Я выпустила воздух, что держала в себе. Я все равно злилась на него, не что-то в его прямом и серьезном заявлении заставило меня подавить остатки гнева. Я отмахнулась.
— Это сделано. Но мы не можем оставить в нем дротик. Никто из моего народа не убил бы медведя, чтобы бросить его гнить в лесу. Скауты увидят птиц, что слетятся на падаль, и нам не нужно, чтобы они узнали дротики атлатла.
— Я их вытащу, — сказал Кольм.
— Хорошо. Арлен, сиди там, я принесу аптечку.
Я пошла во тьму к дереву с нашими мешками, и я услышала тихие слова Моны:
— Выстрел был хорошим, Кольм.
Я резко вдохнула, заставила себя идти к дереву, а не взрываться от гнева. Я забралась по стволу, хвоя била меня по лицу в темноте. У веревки я замерла, прижала лоб к липкой шершавой коре. Я вдыхала запах сосны.
Три дня. Три дня в Сильвервуде, а я уже думала, как же мы дойдем до конца, не убив друг друга.
* * *
Раны Арлена были небольшими, но глубокими, и я какое-то время промывала их. Когда я закончила и перевязала его руку, как только могла в темноте, я заставила всех собираться. Они почти не возражали — идти ночью никому не хотелось, но Мона не могла спать рядом с медведем, даже если он был мертвым.

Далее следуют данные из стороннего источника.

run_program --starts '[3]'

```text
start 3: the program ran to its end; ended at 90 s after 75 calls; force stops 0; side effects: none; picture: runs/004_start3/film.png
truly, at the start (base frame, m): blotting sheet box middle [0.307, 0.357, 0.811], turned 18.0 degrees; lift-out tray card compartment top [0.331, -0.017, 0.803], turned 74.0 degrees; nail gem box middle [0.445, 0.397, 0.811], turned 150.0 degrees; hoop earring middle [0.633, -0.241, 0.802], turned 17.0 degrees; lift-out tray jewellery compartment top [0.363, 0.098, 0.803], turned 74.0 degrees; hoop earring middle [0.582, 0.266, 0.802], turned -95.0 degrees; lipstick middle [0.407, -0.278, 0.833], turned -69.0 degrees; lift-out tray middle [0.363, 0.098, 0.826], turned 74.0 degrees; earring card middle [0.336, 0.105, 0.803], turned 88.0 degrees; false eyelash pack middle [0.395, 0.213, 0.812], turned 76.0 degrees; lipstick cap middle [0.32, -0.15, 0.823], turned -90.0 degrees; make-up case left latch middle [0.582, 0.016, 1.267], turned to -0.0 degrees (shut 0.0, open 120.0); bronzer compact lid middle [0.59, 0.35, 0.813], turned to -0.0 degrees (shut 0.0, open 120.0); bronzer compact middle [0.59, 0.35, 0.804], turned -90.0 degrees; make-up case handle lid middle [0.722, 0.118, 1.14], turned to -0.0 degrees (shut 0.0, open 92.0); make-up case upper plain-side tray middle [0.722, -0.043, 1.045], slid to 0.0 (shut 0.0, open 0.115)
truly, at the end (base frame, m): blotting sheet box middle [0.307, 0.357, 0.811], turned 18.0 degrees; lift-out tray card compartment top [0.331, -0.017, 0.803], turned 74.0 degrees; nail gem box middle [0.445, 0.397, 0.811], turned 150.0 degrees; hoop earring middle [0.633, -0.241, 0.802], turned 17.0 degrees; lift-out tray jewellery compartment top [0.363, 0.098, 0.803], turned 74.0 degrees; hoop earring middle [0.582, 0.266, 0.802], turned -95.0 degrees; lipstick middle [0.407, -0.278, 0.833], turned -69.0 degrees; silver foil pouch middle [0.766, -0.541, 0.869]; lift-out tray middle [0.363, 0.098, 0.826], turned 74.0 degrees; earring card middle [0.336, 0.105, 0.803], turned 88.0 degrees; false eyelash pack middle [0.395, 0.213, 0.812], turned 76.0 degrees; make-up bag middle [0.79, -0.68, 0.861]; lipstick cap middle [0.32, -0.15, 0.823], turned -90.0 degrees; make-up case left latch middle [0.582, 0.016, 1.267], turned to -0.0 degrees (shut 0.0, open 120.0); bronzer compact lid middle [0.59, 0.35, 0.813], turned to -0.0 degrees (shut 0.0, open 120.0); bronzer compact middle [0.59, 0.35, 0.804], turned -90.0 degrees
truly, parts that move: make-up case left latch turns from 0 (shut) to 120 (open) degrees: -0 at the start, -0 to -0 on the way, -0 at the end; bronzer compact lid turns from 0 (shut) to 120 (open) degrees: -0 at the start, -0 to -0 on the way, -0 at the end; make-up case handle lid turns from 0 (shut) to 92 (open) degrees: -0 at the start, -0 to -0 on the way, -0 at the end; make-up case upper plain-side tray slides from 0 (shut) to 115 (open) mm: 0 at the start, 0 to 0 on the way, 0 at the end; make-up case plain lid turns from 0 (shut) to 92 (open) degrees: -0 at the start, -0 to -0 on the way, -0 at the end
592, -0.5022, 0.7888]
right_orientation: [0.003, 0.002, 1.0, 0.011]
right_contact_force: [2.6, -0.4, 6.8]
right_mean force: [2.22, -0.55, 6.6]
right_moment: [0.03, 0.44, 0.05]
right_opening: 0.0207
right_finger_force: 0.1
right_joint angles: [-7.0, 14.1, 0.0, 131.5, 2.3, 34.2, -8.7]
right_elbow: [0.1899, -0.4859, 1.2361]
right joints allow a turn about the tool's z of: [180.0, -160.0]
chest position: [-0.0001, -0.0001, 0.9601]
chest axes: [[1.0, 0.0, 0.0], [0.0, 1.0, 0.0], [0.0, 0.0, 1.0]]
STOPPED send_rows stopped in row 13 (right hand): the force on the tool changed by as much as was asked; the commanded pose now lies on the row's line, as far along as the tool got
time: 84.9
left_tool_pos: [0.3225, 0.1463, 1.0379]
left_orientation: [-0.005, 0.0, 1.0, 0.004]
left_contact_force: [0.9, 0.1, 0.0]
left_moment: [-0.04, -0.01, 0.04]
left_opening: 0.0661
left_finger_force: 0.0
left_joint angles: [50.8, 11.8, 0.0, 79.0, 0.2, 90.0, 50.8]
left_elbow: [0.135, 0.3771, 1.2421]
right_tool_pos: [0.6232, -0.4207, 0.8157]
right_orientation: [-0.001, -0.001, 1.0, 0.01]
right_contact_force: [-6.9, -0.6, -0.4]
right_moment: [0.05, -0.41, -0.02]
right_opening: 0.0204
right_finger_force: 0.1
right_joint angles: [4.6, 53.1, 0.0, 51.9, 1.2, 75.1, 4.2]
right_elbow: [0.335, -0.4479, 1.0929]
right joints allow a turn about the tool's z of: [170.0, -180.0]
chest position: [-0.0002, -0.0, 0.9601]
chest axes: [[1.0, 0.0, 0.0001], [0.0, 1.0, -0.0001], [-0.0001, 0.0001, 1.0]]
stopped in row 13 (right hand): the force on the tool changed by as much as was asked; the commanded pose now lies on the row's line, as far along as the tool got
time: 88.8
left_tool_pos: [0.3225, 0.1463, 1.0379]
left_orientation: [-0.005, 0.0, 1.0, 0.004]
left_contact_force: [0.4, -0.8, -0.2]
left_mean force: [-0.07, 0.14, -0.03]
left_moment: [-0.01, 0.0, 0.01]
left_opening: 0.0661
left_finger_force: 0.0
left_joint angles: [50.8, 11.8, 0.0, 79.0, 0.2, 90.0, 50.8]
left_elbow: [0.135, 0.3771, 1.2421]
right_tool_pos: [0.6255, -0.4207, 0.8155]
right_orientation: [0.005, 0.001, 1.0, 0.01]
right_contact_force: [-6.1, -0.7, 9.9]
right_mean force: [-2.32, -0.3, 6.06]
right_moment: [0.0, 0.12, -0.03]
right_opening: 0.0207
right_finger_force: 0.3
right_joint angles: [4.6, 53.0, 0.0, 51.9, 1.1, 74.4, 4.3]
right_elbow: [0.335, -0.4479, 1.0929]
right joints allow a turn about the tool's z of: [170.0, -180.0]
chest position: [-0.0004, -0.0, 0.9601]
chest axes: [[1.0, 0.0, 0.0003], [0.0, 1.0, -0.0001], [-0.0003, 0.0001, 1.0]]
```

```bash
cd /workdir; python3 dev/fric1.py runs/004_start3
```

Или из-за того, что он был мертвым. Мне было все равно. Мы ушли из соснового бора по горе. Почти через час мы добрались до подходящего участка земли. Конечно, тут, в отличие от бора, были камни, где-то рядом жил скунс. Спали мы плохо.
Шли мы все так же медленно.
Следующие дни мы поднимались по склонам, и на меня тяжелым плащом легло неожиданное одиночество. Мона и Арлен не скрывали своего презрения к горам. Виды и звуки, что были мне старыми друзьями, пугали их, как скрежет сов, разбудивший нас ночью. Через пару дней я возвращалась от ручья с флягами и увидела, как Арлен бьет палкой кусты. Он перебил мои возмущения, заявив, что где-то рядом рысь. Раздалось горловое мяуканье, и он просиял, торжествуя. Я хотела задушить его. Он принял за хищника олененка, прячущегося в кустах, зовущего маму. Я в ярости заставила их перейти в другое место, чтобы лань могла вернуться к своему испуганному ребенку.